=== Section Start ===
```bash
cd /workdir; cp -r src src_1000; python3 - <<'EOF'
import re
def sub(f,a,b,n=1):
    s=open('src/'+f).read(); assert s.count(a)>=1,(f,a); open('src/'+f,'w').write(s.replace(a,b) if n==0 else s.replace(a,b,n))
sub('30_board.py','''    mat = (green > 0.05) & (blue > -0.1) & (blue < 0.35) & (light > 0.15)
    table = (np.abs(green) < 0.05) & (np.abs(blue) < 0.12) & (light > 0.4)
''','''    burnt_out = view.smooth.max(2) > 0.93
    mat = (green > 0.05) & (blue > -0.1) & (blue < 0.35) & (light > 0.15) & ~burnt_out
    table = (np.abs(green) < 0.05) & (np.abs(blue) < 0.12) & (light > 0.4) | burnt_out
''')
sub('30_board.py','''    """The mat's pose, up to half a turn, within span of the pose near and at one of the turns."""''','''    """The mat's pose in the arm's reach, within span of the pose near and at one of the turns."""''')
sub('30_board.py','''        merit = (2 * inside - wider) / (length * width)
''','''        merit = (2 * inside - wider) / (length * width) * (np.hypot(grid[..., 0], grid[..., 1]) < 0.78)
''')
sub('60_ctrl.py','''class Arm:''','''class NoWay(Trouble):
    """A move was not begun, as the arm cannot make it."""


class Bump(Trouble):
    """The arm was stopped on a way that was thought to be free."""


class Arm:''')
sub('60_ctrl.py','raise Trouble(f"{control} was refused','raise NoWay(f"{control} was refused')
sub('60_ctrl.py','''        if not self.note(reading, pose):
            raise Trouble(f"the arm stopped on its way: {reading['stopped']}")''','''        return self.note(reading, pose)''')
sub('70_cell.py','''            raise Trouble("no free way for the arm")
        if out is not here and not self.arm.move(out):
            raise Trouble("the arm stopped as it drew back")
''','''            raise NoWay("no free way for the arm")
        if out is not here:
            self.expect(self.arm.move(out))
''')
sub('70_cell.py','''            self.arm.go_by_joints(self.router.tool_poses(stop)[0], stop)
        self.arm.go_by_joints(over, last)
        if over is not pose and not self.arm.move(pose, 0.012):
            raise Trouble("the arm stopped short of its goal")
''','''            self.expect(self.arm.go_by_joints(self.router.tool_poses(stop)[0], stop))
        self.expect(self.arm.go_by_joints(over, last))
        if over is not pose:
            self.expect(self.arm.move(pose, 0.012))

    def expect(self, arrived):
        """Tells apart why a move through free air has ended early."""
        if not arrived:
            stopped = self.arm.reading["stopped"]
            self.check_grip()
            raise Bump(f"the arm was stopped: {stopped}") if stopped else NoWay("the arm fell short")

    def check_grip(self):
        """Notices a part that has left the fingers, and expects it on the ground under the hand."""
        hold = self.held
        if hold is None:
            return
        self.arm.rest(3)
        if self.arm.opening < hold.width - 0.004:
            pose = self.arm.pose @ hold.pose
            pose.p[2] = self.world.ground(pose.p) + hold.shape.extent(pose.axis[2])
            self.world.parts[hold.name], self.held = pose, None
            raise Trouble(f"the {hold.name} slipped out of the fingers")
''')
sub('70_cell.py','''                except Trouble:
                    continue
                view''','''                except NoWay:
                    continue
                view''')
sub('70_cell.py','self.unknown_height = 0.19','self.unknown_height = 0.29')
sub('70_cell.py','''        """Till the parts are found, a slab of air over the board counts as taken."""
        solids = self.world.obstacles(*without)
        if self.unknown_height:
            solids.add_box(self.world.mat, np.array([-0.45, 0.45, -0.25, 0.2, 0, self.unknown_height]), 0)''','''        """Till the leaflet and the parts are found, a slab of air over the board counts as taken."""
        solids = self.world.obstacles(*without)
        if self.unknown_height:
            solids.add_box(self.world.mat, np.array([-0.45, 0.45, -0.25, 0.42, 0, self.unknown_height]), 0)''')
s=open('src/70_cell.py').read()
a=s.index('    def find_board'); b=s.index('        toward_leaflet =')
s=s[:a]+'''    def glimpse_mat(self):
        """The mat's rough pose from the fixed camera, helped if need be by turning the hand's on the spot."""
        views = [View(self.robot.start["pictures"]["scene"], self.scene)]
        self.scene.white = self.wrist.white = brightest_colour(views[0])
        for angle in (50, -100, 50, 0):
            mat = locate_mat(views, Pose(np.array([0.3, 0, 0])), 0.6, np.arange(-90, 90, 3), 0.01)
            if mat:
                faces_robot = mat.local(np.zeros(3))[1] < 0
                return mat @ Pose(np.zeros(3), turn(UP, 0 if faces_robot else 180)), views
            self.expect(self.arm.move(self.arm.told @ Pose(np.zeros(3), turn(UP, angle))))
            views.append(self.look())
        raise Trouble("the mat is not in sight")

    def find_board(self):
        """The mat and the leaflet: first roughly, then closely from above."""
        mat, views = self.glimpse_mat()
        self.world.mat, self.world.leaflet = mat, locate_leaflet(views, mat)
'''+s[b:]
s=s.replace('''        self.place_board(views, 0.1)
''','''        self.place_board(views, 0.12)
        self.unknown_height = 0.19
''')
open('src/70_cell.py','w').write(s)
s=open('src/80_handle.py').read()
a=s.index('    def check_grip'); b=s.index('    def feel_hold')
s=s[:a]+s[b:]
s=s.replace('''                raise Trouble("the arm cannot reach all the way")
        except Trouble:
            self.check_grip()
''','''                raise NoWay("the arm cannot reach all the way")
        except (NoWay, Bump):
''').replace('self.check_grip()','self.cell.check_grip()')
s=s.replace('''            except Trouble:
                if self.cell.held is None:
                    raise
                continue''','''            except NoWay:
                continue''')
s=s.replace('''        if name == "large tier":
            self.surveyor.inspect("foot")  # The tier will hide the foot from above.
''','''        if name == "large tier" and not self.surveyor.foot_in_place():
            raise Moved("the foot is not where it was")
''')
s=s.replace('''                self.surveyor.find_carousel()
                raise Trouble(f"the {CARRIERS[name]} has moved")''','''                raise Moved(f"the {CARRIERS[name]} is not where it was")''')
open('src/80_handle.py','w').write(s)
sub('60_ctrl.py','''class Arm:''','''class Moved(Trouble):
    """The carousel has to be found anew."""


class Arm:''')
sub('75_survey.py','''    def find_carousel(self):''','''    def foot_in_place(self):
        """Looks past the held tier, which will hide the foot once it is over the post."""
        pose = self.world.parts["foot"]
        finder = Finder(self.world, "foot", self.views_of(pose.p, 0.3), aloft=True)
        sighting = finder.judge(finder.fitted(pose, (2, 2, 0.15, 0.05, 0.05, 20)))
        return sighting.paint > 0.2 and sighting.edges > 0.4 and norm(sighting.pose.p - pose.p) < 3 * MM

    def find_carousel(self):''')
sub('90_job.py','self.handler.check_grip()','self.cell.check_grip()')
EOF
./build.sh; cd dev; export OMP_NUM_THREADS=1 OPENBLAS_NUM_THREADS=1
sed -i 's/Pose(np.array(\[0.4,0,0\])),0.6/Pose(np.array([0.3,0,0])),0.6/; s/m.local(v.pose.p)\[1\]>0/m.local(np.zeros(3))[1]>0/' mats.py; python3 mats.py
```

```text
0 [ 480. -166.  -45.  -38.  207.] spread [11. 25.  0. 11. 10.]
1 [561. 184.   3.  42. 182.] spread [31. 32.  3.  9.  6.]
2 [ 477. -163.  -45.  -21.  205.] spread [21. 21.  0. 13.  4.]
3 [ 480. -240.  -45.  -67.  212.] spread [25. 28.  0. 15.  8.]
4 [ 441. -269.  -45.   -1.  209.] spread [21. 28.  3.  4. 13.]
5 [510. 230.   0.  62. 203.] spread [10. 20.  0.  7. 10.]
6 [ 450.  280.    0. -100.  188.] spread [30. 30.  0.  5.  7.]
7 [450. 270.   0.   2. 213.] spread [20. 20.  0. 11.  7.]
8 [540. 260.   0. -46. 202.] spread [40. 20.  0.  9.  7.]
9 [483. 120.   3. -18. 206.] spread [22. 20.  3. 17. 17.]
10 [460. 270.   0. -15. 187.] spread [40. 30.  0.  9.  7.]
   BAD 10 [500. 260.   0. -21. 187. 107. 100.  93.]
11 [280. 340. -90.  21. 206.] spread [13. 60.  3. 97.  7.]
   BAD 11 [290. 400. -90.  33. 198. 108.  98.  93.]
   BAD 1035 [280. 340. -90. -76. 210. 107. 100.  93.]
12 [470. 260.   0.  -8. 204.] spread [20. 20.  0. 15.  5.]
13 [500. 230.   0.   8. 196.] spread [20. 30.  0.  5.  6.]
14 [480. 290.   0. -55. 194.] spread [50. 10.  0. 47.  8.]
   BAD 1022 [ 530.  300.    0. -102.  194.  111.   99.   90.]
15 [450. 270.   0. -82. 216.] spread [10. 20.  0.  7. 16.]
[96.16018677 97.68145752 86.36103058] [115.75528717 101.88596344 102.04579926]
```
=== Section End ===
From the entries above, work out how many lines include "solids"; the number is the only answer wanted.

4